The free literacy programme Mission Robinson has supported over 1.5 million people, leading the UN to declare Venezuela an illiteracy free zone in 2005. With the free night school programme Mission Ribas, 630,000 Venezuelans have completed qualifications enabling them to attend higher education.
Before the Bolivarian Revolution there were only 400,000 university students and higher education was the domain of the elite. The 1999 Constitution of the Bolivarian Republic of Venezuela granted a universal right to higher education. The Bolivarian University of Venezuela now has university sites in nine different states, in addition to 190 projects across the country. University attendance has almost tripled reaching over 1.8 million students.
Direct democracy: popular participation
These achievements are not just the result of a benevolent government; oil wealth isn’t just used for handouts.
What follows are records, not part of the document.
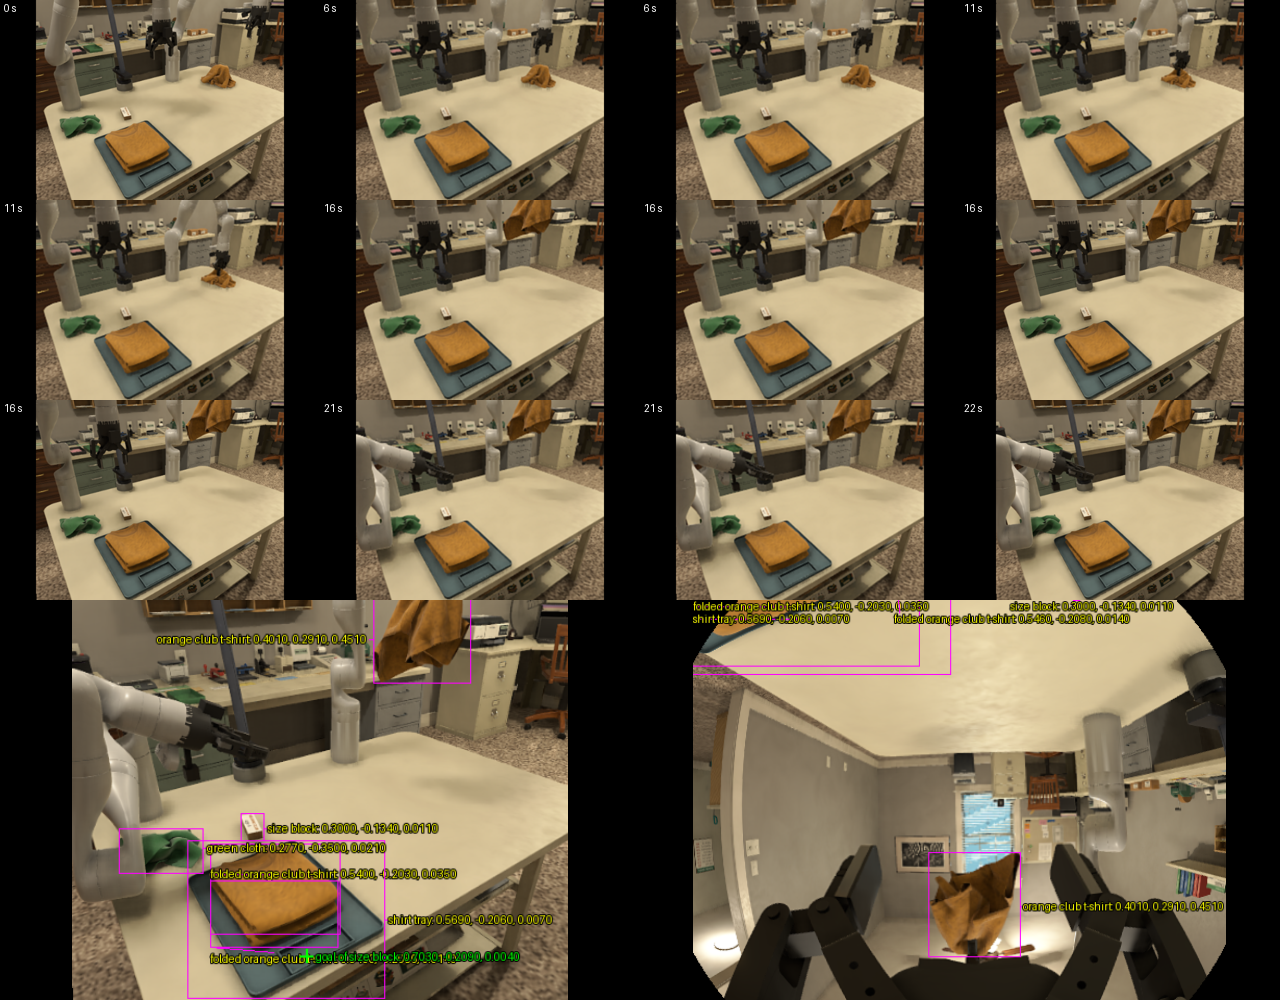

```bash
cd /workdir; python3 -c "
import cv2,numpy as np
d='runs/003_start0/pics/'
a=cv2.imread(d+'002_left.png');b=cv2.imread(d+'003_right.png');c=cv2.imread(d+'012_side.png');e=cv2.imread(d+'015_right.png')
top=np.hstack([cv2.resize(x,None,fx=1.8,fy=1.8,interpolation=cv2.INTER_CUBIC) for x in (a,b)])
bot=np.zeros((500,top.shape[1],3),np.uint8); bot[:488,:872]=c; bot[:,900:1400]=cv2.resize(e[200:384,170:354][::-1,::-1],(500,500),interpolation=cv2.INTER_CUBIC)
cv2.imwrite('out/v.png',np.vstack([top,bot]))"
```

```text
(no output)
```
The process being built in Venezuela depends on participatory, grass roots democracy through a network of communal councils, made up of around hundreds of families organised to identify and address the needs of their own community.
Groups of communal councils then can work together forming "Comunas" enabling them to organise on a larger scale. There are approximately 30,179 communal councils in Venezuela with an estimated 5,000 more in the process of formation. These councils are given funds to take on responsibility for resolving local issues such as organising street lighting, water pipes, food distribution, rubbish collection or bus services.
The councils are also playing a key role in Venezuela’s Great Housing Mission – which has constructed nearly 96,000 housing units in its first seven months and aims to build nearly three million homes over the next seven years to resolve Venezuela’s long-term housing shortage. Popular power is the backbone of this process as Venezuelans are empowered to work collectively and take control of their communities to meet their needs.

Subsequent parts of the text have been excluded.